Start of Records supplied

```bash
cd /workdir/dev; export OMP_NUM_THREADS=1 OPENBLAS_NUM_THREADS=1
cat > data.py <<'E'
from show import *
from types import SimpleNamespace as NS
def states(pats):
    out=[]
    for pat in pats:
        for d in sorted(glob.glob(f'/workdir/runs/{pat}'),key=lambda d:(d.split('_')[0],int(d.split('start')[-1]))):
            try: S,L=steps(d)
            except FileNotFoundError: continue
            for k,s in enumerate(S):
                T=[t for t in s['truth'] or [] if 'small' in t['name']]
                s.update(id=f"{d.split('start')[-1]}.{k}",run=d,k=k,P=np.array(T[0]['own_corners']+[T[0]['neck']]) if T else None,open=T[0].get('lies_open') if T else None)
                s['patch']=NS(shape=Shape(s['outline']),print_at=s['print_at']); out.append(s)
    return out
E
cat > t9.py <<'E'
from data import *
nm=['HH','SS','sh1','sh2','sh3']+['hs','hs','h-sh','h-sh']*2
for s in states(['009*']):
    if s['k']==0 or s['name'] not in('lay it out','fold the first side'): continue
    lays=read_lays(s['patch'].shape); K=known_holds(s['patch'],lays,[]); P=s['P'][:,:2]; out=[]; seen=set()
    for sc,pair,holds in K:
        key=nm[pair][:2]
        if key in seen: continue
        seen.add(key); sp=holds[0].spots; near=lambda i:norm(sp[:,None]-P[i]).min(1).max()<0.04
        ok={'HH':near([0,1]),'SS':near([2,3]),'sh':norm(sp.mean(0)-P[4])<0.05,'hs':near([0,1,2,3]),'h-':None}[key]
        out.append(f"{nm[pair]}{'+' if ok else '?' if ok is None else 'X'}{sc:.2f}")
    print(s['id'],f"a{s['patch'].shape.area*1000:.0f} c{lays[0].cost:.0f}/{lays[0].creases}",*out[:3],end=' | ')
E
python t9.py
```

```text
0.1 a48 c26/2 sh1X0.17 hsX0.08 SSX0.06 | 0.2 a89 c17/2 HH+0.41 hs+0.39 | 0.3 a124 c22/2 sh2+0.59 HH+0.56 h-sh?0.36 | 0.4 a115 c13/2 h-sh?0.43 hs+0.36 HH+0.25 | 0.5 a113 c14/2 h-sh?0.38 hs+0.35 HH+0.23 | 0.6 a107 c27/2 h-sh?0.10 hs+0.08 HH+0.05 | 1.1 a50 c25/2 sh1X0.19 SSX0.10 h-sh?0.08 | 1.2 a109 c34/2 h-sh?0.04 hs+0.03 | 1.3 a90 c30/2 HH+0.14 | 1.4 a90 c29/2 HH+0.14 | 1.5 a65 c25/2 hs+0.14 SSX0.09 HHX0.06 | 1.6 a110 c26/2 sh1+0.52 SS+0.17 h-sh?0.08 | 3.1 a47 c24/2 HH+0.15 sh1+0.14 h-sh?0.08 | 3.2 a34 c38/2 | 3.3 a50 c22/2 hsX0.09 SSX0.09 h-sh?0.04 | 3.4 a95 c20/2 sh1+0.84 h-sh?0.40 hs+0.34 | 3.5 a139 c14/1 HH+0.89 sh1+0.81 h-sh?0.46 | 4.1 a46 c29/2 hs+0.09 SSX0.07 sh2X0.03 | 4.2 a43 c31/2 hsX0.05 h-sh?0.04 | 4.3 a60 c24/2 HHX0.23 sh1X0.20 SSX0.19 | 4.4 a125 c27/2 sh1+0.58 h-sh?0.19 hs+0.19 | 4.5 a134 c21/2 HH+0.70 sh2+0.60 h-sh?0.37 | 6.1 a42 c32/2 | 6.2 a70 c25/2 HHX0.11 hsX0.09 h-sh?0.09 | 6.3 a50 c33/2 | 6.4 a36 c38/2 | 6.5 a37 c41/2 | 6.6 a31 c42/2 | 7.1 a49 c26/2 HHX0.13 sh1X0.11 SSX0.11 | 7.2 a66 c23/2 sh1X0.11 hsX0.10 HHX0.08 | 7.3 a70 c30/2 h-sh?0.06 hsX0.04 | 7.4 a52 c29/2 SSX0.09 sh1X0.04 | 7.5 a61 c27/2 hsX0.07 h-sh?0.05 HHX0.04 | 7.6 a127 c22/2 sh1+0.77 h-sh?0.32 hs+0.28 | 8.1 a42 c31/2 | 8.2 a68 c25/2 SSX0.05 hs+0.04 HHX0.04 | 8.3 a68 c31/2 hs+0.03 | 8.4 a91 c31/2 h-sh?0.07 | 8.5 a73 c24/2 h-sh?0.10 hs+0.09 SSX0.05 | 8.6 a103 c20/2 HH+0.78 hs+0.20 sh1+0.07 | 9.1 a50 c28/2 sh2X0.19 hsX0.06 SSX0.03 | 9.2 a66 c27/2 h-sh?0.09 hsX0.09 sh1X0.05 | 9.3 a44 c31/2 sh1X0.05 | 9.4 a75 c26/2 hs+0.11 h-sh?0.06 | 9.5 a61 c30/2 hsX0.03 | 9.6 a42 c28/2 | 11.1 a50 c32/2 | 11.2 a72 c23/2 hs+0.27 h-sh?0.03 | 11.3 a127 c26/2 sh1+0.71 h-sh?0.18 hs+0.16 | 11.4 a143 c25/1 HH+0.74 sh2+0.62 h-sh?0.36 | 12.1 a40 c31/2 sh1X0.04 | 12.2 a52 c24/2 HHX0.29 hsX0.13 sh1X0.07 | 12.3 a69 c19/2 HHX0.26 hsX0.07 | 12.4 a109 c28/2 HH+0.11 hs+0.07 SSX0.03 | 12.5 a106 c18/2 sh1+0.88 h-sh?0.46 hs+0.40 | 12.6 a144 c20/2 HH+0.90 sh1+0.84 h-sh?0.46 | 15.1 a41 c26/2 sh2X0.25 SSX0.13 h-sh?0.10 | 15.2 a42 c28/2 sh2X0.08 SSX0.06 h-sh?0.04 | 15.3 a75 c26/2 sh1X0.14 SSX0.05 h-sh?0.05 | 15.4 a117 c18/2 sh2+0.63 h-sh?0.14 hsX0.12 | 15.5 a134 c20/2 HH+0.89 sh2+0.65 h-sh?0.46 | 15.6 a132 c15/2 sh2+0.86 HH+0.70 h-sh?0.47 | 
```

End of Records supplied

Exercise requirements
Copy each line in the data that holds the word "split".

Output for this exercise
        for d in sorted(glob.glob(f'/workdir/runs/{pat}'),key=lambda d:(d.split('_')[0],int(d.split('start')[-1]))):
                s.update(id=f"{d.split('start')[-1]}.{k}",run=d,k=k,P=np.array(T[0]['own_corners']+[T[0]['neck']]) if T else None,open=T[0].get('lies_open') if T else None)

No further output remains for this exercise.